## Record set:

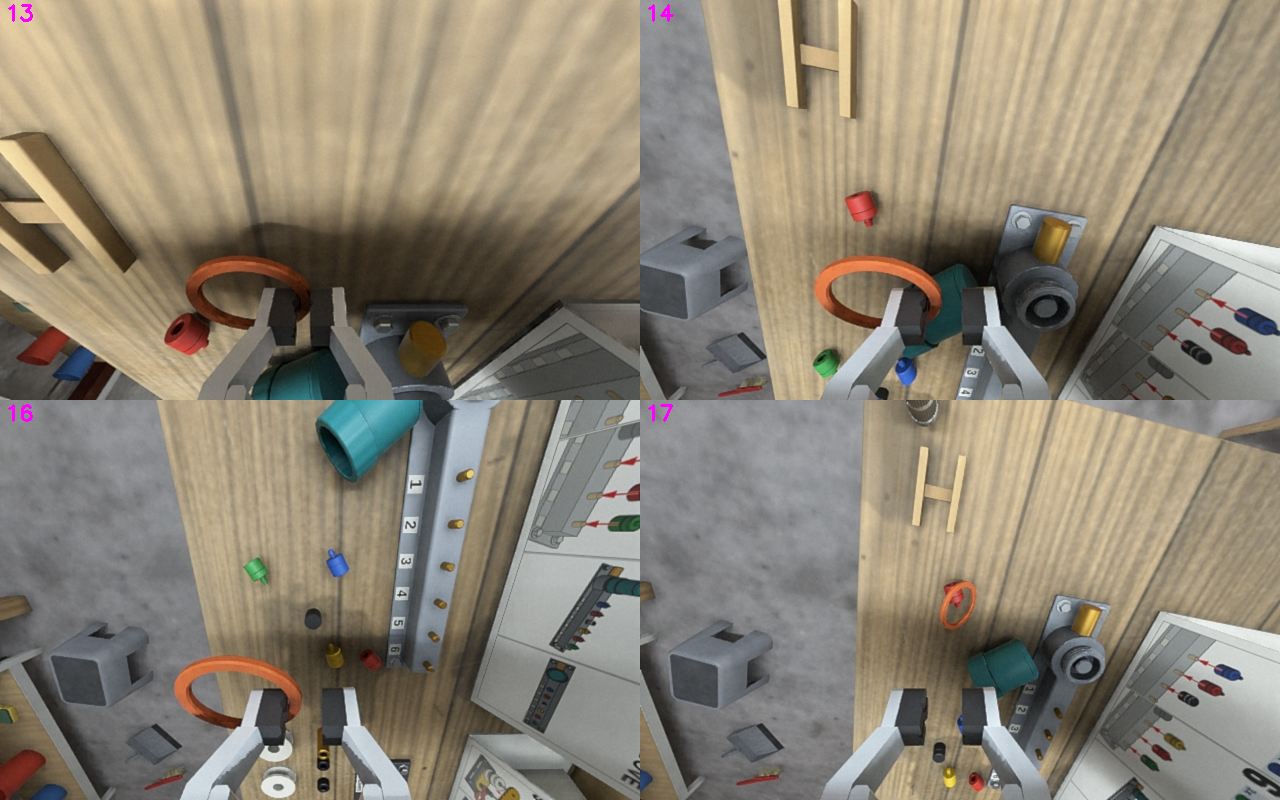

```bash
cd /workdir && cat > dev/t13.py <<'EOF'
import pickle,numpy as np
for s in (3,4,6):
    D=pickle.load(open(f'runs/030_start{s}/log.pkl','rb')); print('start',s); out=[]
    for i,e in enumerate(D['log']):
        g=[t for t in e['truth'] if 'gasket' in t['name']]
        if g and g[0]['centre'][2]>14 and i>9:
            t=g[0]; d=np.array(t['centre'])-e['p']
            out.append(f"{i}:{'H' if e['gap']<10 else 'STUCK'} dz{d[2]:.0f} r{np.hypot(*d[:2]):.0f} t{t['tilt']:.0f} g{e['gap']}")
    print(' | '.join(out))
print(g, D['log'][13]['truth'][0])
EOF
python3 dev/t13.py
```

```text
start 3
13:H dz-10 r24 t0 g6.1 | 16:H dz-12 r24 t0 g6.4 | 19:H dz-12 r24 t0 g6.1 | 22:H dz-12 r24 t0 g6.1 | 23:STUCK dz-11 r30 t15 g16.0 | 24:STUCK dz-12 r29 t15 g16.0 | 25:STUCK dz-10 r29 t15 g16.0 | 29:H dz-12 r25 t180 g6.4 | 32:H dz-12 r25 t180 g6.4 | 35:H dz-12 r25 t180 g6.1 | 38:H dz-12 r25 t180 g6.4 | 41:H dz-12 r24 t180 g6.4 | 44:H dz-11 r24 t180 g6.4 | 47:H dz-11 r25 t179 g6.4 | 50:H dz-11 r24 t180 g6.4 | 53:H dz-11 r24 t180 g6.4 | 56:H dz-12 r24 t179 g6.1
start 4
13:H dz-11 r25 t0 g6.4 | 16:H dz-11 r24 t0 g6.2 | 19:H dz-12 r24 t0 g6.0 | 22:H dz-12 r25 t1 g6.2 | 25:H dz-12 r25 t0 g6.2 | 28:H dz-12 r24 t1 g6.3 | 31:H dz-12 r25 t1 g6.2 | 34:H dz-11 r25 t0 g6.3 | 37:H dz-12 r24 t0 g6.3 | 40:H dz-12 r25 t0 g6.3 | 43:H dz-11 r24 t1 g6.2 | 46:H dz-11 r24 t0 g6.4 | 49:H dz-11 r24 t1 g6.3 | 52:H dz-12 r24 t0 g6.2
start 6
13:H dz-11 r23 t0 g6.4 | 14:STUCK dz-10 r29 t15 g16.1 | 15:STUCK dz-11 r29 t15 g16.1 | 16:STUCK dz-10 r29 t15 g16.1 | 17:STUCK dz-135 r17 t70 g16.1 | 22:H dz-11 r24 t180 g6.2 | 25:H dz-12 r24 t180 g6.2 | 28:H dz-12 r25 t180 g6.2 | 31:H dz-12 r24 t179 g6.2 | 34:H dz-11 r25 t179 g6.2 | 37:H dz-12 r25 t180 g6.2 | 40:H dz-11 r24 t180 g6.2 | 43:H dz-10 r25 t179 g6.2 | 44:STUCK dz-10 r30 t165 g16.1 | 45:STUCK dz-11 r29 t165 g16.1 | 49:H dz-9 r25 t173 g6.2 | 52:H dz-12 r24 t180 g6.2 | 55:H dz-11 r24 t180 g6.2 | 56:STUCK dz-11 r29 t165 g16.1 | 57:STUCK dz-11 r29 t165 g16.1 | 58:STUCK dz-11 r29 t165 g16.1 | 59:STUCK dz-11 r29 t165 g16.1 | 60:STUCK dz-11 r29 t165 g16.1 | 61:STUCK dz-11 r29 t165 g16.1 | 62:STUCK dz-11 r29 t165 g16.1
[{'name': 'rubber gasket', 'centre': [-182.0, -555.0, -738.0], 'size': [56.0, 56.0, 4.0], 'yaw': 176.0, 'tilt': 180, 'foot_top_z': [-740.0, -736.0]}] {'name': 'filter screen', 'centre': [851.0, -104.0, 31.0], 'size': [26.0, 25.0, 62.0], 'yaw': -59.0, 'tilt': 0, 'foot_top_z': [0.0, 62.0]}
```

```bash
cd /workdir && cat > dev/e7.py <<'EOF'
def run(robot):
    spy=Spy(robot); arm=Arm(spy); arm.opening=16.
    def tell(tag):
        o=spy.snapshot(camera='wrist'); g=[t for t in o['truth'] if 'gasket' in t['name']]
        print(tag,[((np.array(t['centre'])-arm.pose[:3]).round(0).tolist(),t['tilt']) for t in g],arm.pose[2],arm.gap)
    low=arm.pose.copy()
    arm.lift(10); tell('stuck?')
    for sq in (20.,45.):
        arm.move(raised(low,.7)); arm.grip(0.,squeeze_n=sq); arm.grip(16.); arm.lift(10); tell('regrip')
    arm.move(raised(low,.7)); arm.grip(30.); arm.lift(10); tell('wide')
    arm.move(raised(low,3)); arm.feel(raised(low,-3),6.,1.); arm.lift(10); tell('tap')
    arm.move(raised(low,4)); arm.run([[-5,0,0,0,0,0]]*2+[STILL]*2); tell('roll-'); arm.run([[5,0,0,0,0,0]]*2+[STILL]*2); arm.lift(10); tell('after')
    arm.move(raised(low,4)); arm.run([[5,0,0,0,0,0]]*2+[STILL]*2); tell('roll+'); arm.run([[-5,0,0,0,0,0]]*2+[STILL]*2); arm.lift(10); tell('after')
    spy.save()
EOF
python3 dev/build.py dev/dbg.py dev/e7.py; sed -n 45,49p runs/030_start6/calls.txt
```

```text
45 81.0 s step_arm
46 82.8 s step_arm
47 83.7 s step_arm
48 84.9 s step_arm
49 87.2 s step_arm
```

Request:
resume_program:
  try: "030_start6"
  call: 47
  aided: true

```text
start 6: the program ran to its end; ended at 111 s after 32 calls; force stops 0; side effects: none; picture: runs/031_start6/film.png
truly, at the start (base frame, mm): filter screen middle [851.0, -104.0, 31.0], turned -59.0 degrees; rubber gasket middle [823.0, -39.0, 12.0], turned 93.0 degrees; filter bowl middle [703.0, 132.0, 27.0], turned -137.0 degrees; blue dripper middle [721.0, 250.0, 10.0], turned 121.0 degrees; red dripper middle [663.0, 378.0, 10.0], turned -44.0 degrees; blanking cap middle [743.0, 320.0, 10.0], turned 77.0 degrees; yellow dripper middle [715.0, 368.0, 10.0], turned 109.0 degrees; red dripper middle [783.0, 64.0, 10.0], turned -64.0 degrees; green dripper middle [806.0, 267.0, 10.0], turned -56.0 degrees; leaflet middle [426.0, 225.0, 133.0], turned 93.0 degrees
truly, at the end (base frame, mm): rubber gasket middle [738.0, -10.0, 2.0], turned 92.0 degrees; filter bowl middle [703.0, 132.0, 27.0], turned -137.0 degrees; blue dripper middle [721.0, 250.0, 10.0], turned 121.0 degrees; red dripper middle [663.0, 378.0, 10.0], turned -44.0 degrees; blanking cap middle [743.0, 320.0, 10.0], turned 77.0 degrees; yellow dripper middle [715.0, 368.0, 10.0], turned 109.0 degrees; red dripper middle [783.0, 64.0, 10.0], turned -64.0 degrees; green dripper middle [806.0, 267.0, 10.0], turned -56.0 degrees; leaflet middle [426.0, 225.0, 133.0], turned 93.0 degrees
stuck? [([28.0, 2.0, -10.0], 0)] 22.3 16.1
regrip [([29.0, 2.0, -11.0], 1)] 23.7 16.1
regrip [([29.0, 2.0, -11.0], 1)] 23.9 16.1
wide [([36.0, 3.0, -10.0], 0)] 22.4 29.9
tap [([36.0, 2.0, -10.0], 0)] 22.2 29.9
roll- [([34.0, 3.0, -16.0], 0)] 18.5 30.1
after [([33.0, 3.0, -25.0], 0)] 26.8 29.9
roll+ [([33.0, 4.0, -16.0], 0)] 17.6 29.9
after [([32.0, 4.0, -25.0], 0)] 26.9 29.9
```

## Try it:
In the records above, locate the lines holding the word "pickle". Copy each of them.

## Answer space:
import pickle,numpy as np
    D=pickle.load(open(f'runs/030_start{s}/log.pkl','rb')); print('start',s); out=[]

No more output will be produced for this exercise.